GOP Muddles Pro-Vaccine Messaging With Words On Personal Liberty

News outlets discuss the pivot some Republican lawmakers have made to supporting covid vaccines, noting that repeated mentions of privacy and personal liberty are actually confusing their message. Separately, House Republican Rep. Clay Higgins announced his second, and far worse, covid infection.

Roll Call: GOP Pro-Vaccine Message Clouded By Emphasis On Choice And Privacy 

The tone of some Republican leaders on COVID-19 vaccines has shifted in response to the highly infectious delta variant, but a continued emphasis on values like personal liberty and privacy could muddle the message. The delta variant is proliferating, comprising 83 percent of cases in the United States and an even higher percentage in places with lower vaccination rates, according to the Centers for Disease Control and Prevention, with repercussions for the country's most vulnerable people as well as the economy’s fragile recovery. (Kopp, 7/23)
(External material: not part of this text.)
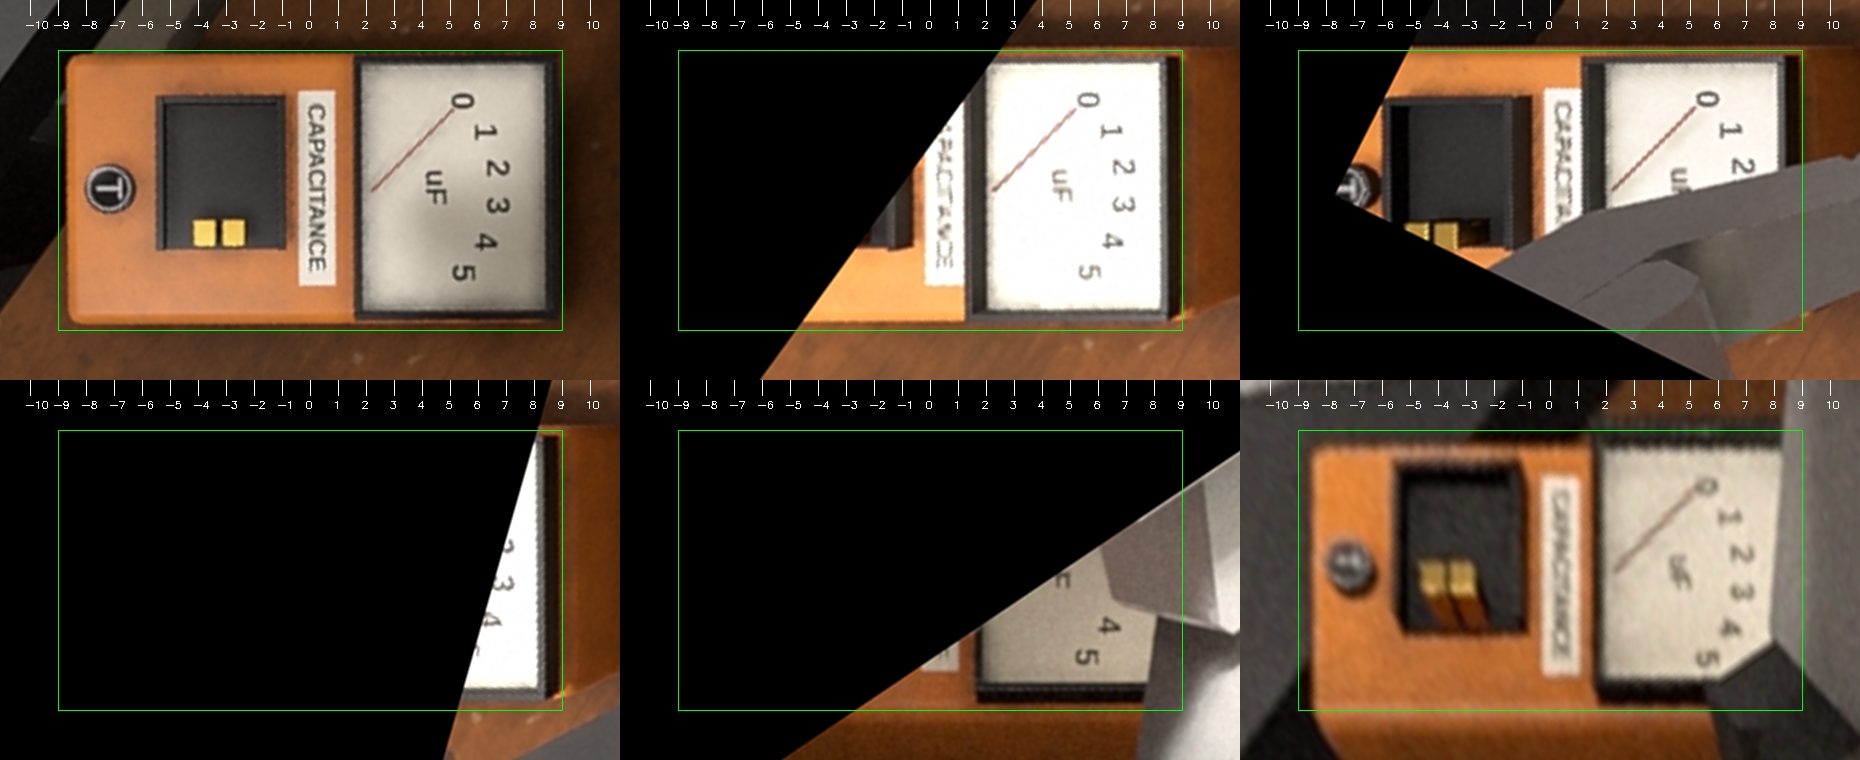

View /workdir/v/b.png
The Washington Post: As Coronavirus Surges, GOP Lawmakers Are Moving To Limit Public Health Powers 

Across the country, GOP lawmakers are rallying around the cause of individual freedom to counter community-based disease mitigation methods, moves experts say leave the country ill-equipped to counter the resurgent coronavirus and a future, unknown outbreak. In some states, anger at perceived overreach by health officials has prompted legislative attempts to limit their authority, including new state laws that prevent the closure of businesses or allow lawmakers to rescind mask mandates. Some state courts have reined in the emergency and regulatory powers governors have wielded against the virus. And in its recent rulings and analysis, the U.S. Supreme Court has signaled its willingness to limit disease mitigation in the name of religious freedom. (Sellers and Stanley-Becker, 7/25)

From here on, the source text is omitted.